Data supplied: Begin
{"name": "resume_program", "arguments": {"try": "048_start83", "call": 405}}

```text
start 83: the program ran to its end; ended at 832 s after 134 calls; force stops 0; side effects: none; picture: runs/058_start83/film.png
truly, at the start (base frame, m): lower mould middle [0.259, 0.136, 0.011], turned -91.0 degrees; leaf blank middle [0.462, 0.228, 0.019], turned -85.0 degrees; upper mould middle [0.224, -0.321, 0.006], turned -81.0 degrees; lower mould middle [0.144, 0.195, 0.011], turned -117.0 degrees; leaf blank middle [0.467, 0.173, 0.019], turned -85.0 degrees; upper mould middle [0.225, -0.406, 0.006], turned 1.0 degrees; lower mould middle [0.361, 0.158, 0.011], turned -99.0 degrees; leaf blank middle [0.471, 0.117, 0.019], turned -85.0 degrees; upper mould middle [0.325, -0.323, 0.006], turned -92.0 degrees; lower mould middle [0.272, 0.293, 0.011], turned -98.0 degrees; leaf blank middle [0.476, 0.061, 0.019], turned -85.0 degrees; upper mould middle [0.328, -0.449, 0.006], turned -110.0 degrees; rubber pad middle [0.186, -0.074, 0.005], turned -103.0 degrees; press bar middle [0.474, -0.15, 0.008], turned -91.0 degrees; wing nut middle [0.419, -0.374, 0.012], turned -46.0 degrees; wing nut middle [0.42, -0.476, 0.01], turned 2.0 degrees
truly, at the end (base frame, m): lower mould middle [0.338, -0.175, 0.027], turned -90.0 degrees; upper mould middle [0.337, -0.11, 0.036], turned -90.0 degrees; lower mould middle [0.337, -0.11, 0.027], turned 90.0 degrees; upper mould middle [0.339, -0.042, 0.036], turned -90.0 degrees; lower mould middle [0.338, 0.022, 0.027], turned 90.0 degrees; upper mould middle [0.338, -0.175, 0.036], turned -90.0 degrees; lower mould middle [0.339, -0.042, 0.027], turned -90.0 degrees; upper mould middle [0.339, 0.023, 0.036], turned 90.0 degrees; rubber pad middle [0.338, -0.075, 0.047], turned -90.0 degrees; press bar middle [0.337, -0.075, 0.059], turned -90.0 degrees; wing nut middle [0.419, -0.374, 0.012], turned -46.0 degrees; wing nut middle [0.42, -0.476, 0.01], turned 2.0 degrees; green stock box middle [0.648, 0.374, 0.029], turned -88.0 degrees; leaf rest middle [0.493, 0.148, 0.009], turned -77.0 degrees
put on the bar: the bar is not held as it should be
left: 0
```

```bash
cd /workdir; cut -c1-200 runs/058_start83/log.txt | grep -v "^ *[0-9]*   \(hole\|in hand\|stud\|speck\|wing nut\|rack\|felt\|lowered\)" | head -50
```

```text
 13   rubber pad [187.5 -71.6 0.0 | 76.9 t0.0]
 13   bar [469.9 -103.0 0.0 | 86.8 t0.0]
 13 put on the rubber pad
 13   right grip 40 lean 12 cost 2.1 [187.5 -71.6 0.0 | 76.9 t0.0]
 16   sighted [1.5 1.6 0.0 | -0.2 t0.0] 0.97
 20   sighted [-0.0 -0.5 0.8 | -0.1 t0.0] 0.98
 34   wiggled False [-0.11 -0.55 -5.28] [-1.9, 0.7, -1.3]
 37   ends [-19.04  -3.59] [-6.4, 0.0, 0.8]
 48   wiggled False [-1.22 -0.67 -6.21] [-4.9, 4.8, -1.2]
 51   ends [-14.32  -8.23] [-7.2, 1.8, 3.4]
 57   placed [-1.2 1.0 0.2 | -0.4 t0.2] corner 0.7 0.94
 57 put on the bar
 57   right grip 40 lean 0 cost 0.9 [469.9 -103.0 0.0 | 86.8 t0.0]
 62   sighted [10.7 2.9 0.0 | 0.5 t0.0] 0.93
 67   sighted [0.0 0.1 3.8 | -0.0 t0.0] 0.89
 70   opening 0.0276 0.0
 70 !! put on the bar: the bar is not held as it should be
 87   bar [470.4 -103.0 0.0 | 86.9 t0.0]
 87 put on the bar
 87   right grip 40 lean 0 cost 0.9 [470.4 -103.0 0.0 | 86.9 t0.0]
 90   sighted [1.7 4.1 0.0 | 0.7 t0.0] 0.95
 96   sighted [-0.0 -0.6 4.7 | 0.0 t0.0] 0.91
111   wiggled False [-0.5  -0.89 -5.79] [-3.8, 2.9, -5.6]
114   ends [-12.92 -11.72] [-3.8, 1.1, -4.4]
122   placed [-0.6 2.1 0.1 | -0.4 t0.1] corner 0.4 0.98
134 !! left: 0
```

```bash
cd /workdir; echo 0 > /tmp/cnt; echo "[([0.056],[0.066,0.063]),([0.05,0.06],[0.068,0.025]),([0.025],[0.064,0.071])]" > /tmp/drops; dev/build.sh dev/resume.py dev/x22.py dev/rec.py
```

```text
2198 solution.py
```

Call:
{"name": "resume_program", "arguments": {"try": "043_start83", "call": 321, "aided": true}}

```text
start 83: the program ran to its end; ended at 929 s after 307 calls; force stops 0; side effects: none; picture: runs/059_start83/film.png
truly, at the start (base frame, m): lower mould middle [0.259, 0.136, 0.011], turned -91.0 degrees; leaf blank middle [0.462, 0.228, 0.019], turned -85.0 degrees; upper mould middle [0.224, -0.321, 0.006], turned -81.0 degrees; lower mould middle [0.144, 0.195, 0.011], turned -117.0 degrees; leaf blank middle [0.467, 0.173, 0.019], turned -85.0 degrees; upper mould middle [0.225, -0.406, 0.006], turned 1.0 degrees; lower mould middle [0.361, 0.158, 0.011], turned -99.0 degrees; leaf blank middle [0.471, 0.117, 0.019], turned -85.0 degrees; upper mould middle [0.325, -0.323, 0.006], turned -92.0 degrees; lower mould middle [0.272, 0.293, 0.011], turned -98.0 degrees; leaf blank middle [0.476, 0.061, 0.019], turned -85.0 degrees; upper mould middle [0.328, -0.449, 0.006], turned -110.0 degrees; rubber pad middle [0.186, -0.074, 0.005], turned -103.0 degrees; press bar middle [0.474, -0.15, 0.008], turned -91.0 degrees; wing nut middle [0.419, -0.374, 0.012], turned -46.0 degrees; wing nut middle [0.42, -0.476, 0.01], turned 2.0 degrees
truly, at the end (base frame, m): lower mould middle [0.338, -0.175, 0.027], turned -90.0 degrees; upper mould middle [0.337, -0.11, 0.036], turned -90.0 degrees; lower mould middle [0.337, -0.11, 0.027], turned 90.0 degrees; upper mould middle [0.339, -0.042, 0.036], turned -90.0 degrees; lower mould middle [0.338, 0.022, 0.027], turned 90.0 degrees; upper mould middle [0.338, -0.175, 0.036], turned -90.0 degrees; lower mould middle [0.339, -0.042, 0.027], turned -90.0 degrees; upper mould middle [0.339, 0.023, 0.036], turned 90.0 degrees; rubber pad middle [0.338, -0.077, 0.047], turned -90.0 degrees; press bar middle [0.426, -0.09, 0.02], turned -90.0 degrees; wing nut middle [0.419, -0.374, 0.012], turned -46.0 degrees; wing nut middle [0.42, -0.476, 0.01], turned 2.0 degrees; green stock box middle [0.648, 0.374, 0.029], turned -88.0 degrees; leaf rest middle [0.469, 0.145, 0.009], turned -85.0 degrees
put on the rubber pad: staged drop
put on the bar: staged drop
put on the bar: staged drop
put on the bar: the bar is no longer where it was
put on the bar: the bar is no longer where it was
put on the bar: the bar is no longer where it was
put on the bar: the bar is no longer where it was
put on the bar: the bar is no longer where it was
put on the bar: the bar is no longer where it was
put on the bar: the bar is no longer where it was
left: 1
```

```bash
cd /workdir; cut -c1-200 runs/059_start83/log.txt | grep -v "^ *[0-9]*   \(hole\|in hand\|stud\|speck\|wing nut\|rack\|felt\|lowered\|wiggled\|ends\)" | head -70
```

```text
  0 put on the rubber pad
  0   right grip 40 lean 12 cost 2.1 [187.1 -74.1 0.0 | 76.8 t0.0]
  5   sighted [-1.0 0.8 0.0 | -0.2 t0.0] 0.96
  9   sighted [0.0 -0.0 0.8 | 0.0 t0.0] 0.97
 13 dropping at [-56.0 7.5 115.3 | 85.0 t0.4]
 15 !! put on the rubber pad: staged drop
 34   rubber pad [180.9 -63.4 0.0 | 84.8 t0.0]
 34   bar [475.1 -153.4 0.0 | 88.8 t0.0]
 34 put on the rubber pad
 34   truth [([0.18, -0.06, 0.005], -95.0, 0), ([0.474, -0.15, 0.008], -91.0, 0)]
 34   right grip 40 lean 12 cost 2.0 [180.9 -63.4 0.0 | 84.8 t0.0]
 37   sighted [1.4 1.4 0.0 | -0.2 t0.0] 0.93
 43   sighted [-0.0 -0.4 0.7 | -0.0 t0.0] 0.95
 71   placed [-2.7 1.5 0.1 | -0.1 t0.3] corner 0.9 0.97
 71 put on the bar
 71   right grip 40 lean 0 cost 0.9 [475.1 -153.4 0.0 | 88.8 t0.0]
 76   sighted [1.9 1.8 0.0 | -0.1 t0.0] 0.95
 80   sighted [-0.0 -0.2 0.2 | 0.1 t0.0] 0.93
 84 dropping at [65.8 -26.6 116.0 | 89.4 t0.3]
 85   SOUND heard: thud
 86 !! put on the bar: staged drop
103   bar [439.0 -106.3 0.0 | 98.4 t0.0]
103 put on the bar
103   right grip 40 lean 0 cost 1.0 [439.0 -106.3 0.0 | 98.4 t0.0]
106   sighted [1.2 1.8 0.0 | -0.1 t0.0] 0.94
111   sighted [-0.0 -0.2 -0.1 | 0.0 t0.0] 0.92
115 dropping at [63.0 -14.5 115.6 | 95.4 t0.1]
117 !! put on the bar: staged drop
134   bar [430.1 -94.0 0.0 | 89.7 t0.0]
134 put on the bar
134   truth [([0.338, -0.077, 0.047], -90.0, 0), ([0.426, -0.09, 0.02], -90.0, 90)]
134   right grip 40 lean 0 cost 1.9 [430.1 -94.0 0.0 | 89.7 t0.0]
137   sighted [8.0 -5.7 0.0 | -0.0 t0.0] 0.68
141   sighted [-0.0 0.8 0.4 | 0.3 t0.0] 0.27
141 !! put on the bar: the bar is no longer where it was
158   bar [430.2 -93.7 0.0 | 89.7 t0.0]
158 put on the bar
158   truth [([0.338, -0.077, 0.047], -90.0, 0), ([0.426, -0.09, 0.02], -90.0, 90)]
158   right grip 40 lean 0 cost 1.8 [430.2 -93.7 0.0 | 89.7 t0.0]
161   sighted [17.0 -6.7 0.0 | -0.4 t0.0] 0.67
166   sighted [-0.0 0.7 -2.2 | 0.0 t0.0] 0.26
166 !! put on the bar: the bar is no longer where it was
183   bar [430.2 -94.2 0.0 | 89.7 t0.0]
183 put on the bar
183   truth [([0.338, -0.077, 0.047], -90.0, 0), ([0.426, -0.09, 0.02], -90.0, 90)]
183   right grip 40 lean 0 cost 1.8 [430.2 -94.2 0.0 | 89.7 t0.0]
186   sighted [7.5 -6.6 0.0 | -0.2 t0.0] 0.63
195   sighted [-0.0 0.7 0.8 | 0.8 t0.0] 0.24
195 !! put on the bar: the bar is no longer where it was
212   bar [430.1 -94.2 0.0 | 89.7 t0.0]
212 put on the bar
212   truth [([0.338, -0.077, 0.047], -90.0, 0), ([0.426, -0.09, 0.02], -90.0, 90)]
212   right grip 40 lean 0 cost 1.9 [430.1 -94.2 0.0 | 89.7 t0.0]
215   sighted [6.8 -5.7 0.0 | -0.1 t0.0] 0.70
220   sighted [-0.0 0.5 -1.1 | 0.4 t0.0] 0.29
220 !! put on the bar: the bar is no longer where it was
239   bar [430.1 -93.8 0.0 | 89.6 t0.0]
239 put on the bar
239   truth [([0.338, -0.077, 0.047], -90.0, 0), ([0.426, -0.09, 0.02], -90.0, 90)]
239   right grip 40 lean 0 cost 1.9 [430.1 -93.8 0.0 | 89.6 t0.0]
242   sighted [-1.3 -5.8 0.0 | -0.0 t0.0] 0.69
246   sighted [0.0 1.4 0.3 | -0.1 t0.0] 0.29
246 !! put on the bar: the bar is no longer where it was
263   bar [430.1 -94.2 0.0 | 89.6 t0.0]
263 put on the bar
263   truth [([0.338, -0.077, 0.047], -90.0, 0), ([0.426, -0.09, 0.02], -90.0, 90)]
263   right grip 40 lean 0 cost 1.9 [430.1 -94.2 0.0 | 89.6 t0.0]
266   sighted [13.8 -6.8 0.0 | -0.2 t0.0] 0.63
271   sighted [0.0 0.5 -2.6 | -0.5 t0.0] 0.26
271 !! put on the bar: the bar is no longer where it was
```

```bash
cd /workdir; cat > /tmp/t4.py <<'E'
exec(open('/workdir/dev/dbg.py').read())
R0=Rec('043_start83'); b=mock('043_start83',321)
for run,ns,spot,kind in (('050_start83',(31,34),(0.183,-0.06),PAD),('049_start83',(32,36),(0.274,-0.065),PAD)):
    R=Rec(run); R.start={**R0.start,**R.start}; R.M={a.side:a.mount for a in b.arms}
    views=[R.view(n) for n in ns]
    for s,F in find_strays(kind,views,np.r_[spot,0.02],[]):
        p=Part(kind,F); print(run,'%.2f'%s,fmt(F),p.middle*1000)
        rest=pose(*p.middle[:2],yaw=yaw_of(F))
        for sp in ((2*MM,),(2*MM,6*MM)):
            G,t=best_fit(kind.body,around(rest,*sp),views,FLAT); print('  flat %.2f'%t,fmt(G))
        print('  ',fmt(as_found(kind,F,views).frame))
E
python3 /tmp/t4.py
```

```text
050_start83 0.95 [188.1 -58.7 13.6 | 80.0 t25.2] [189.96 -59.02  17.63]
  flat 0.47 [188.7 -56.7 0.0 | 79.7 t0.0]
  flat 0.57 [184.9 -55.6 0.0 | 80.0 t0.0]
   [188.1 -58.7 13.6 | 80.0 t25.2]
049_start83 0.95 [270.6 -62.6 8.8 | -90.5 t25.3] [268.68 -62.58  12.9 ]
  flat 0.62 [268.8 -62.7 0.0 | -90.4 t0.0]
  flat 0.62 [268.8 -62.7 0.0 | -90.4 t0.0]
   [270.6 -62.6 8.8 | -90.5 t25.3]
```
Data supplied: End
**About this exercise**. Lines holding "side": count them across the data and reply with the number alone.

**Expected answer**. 3